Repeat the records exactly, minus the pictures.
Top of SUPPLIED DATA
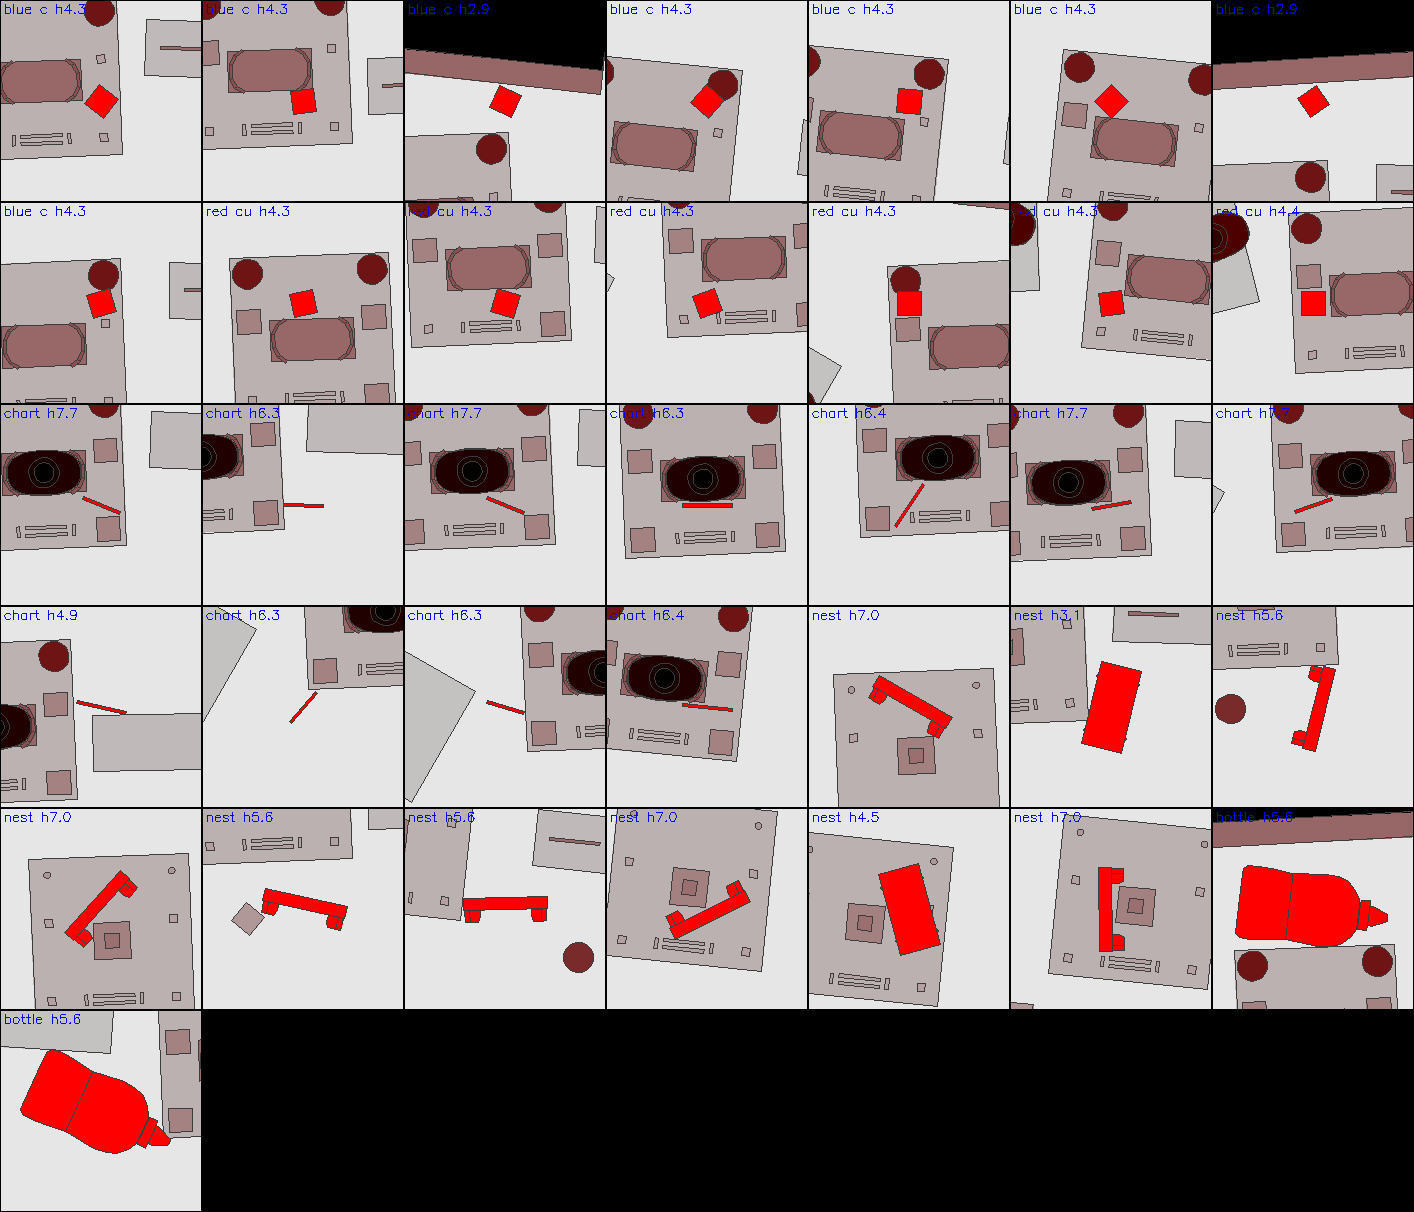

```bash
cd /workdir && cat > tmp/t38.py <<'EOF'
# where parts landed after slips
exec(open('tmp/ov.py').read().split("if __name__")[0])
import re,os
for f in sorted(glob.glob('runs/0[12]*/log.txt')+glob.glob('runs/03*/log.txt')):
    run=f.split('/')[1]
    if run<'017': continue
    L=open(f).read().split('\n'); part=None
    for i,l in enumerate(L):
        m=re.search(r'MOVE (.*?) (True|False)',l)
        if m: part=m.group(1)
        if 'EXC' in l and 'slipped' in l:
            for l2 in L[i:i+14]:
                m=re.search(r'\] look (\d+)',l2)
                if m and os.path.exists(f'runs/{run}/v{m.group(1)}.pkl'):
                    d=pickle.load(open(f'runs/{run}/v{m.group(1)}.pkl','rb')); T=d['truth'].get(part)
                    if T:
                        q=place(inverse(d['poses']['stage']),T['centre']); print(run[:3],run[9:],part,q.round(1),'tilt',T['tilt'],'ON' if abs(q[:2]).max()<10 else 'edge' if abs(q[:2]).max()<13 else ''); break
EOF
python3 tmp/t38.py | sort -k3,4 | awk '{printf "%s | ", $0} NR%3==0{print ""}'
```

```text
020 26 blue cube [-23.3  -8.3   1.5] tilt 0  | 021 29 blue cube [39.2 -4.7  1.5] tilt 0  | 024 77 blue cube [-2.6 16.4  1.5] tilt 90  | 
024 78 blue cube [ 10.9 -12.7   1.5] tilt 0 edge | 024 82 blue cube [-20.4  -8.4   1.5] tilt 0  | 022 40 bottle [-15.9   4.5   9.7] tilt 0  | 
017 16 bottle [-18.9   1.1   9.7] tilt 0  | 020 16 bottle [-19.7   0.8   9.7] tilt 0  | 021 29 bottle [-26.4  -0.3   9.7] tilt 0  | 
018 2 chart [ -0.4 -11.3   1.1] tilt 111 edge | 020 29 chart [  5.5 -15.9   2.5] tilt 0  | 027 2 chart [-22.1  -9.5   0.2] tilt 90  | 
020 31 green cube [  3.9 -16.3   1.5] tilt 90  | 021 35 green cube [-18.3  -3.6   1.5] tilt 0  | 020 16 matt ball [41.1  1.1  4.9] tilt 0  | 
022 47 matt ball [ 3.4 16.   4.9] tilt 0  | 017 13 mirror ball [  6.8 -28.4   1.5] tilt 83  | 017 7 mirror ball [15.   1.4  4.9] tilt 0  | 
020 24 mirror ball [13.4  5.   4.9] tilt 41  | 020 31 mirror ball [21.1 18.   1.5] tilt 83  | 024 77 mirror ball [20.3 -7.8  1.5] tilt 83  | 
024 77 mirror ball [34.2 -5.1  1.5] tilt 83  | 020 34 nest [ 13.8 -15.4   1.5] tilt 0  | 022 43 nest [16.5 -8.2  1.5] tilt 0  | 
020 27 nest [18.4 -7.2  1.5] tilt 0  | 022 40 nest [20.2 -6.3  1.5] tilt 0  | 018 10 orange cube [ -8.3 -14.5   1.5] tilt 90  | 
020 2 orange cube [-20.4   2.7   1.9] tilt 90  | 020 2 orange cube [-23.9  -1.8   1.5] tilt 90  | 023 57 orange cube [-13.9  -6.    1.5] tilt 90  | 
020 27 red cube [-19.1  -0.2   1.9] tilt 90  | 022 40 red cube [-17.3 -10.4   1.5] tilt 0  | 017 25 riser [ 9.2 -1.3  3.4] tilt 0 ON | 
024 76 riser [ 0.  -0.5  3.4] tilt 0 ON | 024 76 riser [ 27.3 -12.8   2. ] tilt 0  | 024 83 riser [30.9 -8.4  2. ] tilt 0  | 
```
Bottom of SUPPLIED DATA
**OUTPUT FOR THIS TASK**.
```bash
cd /workdir && cat > tmp/t38.py <<'EOF'
# where parts landed after slips
exec(open('tmp/ov.py').read().split("if __name__")[0])
import re,os
for f in sorted(glob.glob('runs/0[12]*/log.txt')+glob.glob('runs/03*/log.txt')):
    run=f.split('/')[1]
    if run<'017': continue
    L=open(f).read().split('\n'); part=None
    for i,l in enumerate(L):
        m=re.search(r'MOVE (.*?) (True|False)',l)
        if m: part=m.group(1)
        if 'EXC' in l and 'slipped' in l:
            for l2 in L[i:i+14]:
                m=re.search(r'\] look (\d+)',l2)
                if m and os.path.exists(f'runs/{run}/v{m.group(1)}.pkl'):
                    d=pickle.load(open(f'runs/{run}/v{m.group(1)}.pkl','rb')); T=d['truth'].get(part)
                    if T:
                        q=place(inverse(d['poses']['stage']),T['centre']); print(run[:3],run[9:],part,q.round(1),'tilt',T['tilt'],'ON' if abs(q[:2]).max()<10 else 'edge' if abs(q[:2]).max()<13 else ''); break
EOF
python3 tmp/t38.py | sort -k3,4 | awk '{printf "%s | ", $0} NR%3==0{print ""}'
```

```text
020 26 blue cube [-23.3  -8.3   1.5] tilt 0  | 021 29 blue cube [39.2 -4.7  1.5] tilt 0  | 024 77 blue cube [-2.6 16.4  1.5] tilt 90  | 
024 78 blue cube [ 10.9 -12.7   1.5] tilt 0 edge | 024 82 blue cube [-20.4  -8.4   1.5] tilt 0  | 022 40 bottle [-15.9   4.5   9.7] tilt 0  | 
017 16 bottle [-18.9   1.1   9.7] tilt 0  | 020 16 bottle [-19.7   0.8   9.7] tilt 0  | 021 29 bottle [-26.4  -0.3   9.7] tilt 0  | 
018 2 chart [ -0.4 -11.3   1.1] tilt 111 edge | 020 29 chart [  5.5 -15.9   2.5] tilt 0  | 027 2 chart [-22.1  -9.5   0.2] tilt 90  | 
020 31 green cube [  3.9 -16.3   1.5] tilt 90  | 021 35 green cube [-18.3  -3.6   1.5] tilt 0  | 020 16 matt ball [41.1  1.1  4.9] tilt 0  | 
022 47 matt ball [ 3.4 16.   4.9] tilt 0  | 017 13 mirror ball [  6.8 -28.4   1.5] tilt 83  | 017 7 mirror ball [15.   1.4  4.9] tilt 0  | 
020 24 mirror ball [13.4  5.   4.9] tilt 41  | 020 31 mirror ball [21.1 18.   1.5] tilt 83  | 024 77 mirror ball [20.3 -7.8  1.5] tilt 83  | 
024 77 mirror ball [34.2 -5.1  1.5] tilt 83  | 020 34 nest [ 13.8 -15.4   1.5] tilt 0  | 022 43 nest [16.5 -8.2  1.5] tilt 0  | 
020 27 nest [18.4 -7.2  1.5] tilt 0  | 022 40 nest [20.2 -6.3  1.5] tilt 0  | 018 10 orange cube [ -8.3 -14.5   1.5] tilt 90  | 
020 2 orange cube [-20.4   2.7   1.9] tilt 90  | 020 2 orange cube [-23.9  -1.8   1.5] tilt 90  | 023 57 orange cube [-13.9  -6.    1.5] tilt 90  | 
020 27 red cube [-19.1  -0.2   1.9] tilt 90  | 022 40 red cube [-17.3 -10.4   1.5] tilt 0  | 017 25 riser [ 9.2 -1.3  3.4] tilt 0 ON | 
024 76 riser [ 0.  -0.5  3.4] tilt 0 ON | 024 76 riser [ 27.3 -12.8   2. ] tilt 0  | 024 83 riser [30.9 -8.4  2. ] tilt 0  | 
```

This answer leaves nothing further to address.